140. Editorial Note

At 3:33 p.m. on February 19, 1958, Dulles called Governor Sherman Adams, Eisenhower’s Chief of Staff, to inform him of his discussion with General Gruenther (see Document 139) and suggested that Walter Bedell Smith and Professor Wolfers of Yale University would also be good prospective members of an advisory panel on disarmament. Adams [Page 555] thought Dulles might as well get “good names.” Dulles stated “this is largely scenery” and “a public relations job.” Adams suggested that Dulles get “some practical people who can sit around and talk about it.” (Memorandum of telephone conversation, February 19; Eisenhower Library, Dulles Papers, White House Telephone Conversations) See the Supplement.
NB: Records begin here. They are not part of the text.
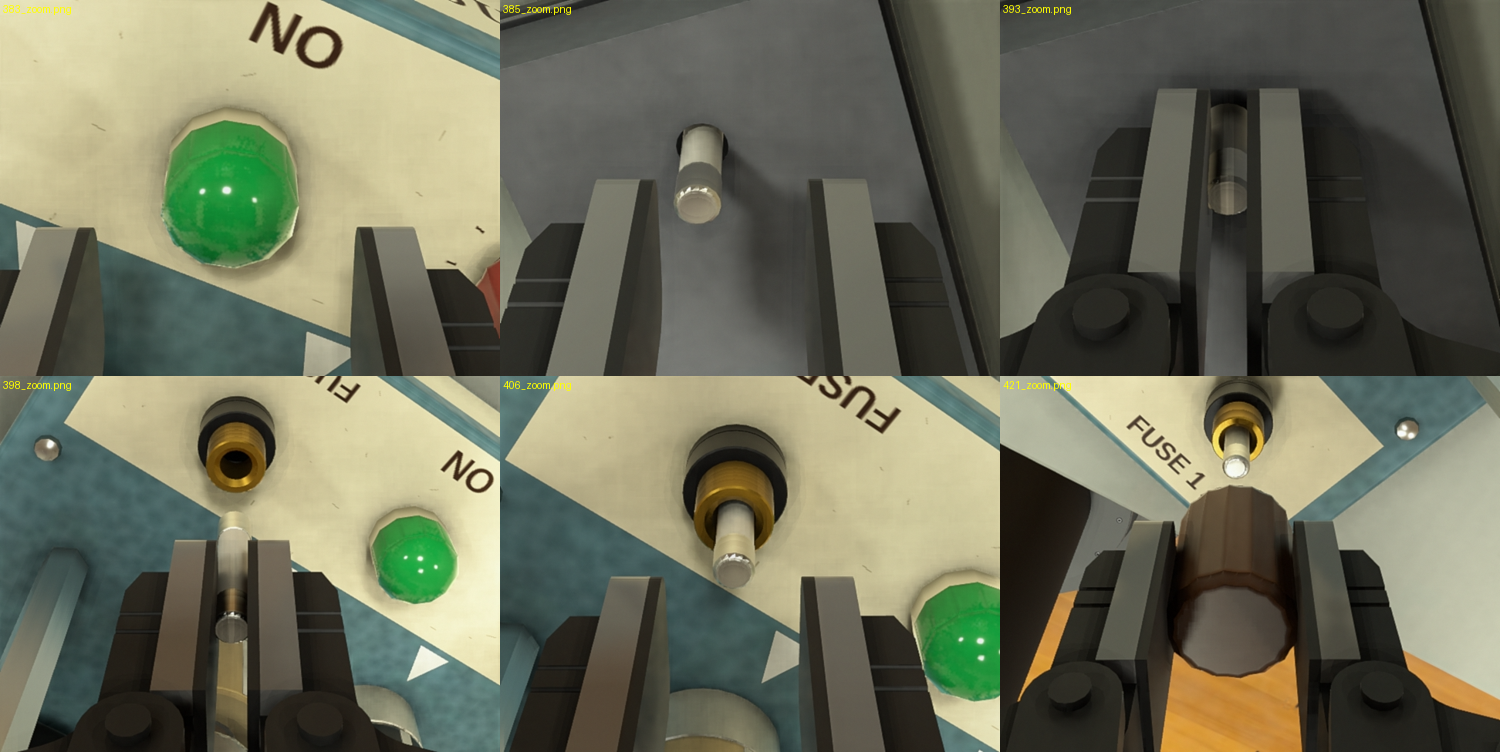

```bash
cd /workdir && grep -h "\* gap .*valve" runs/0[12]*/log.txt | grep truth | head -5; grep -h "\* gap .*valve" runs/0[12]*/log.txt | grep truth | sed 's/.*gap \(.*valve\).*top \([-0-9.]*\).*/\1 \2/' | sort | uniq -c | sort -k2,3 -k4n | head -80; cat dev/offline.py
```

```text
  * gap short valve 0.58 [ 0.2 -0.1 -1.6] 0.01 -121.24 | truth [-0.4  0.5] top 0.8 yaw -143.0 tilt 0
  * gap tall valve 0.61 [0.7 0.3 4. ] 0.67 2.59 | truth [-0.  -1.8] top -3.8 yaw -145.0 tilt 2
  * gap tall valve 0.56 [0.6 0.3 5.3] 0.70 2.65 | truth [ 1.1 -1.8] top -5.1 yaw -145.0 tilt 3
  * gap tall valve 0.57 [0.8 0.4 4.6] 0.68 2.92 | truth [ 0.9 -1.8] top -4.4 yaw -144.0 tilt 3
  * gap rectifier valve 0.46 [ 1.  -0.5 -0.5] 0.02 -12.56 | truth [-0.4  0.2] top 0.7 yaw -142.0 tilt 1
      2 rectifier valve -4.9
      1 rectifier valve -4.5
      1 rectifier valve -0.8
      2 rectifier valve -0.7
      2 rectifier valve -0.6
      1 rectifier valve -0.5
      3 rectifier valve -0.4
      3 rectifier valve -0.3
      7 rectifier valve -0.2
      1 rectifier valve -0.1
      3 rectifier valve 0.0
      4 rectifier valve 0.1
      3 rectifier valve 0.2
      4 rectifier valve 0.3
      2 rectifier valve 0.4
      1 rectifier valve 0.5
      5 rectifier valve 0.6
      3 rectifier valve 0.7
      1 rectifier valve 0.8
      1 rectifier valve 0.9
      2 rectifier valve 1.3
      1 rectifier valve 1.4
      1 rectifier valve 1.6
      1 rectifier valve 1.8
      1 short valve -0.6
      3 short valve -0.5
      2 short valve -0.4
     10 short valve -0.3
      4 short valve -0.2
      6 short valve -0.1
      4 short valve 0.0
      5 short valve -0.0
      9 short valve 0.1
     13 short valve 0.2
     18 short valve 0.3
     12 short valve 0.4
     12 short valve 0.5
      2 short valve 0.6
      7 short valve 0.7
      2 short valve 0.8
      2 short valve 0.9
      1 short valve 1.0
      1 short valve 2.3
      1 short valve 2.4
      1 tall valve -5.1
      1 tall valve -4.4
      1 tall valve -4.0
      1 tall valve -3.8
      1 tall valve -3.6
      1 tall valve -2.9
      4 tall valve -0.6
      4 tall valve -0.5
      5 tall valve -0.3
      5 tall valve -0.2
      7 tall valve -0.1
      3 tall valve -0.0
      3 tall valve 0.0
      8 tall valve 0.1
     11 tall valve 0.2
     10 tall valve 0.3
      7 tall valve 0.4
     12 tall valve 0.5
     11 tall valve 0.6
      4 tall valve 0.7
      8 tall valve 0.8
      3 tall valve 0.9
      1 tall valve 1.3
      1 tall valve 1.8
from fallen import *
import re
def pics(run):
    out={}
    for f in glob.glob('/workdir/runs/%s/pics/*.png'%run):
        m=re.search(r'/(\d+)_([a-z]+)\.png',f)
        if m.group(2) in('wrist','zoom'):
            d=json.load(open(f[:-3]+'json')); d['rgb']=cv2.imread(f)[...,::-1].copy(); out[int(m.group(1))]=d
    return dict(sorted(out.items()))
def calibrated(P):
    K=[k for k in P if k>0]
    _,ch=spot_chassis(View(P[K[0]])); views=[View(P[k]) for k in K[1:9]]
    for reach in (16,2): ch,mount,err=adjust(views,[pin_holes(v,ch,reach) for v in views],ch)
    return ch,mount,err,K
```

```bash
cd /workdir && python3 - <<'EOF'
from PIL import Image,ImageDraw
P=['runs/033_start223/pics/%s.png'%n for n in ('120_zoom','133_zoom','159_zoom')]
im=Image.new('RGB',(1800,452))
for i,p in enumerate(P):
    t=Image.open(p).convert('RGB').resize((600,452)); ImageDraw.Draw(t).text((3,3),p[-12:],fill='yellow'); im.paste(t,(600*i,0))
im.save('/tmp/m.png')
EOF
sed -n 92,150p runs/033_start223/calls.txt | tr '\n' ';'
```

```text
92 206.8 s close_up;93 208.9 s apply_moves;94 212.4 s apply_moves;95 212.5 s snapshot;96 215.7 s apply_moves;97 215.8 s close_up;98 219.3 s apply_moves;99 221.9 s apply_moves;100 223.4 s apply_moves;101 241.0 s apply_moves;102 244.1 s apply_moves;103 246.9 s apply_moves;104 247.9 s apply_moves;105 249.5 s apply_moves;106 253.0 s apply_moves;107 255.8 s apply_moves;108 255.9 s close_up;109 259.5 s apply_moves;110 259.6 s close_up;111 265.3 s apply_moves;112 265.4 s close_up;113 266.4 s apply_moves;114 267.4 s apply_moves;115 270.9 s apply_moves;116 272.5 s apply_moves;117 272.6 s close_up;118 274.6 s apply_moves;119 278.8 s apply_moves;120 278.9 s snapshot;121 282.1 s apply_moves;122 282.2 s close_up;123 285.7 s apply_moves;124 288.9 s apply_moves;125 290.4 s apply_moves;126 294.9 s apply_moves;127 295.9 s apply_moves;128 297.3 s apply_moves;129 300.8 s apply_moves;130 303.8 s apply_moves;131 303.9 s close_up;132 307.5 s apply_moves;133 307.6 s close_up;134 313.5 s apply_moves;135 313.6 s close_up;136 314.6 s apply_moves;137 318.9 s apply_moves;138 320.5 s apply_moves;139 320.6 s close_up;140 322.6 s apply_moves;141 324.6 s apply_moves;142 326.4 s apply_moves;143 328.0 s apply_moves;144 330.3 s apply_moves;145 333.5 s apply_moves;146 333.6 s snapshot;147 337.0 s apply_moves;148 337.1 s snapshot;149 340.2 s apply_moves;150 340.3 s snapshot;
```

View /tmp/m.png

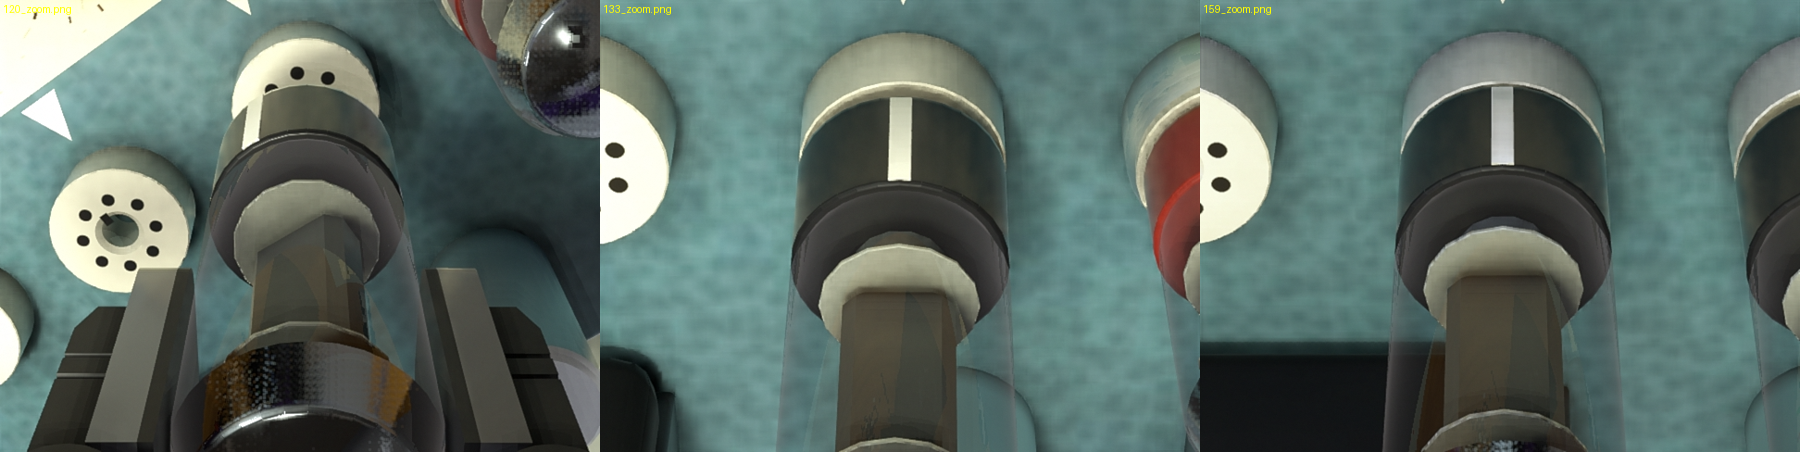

On February 20 at 5:09 p.m., Dulles telephoned Robert Lovett and asked him to join the panel on disarmament. Dulles stated that henceforth disarmament would “be part of State,” to which Lovett agreed. “One trouble with Stassen,” Dulles continued, “was he was only interested in disarmament.” Dulles described the panel as two or three people he could talk with in a general way about the lines of U.S. policy. He stated the panel would be made of Gruenther, Smith, and Lovett who would give advice and counsel on an informal basis. When Lovett agreed to serve, Dulles informed him that he felt “the prospects of getting any substantial result are not very good unless and until there are some solutions to political problems. But it is vitally important to keep pressing in this field and it will be disastrous if it is felt we are not interested.” (Memorandum of telephone conversation, February 20; Eisenhower Library, Dulles Papers, General Telephone Conversations) See the Supplement.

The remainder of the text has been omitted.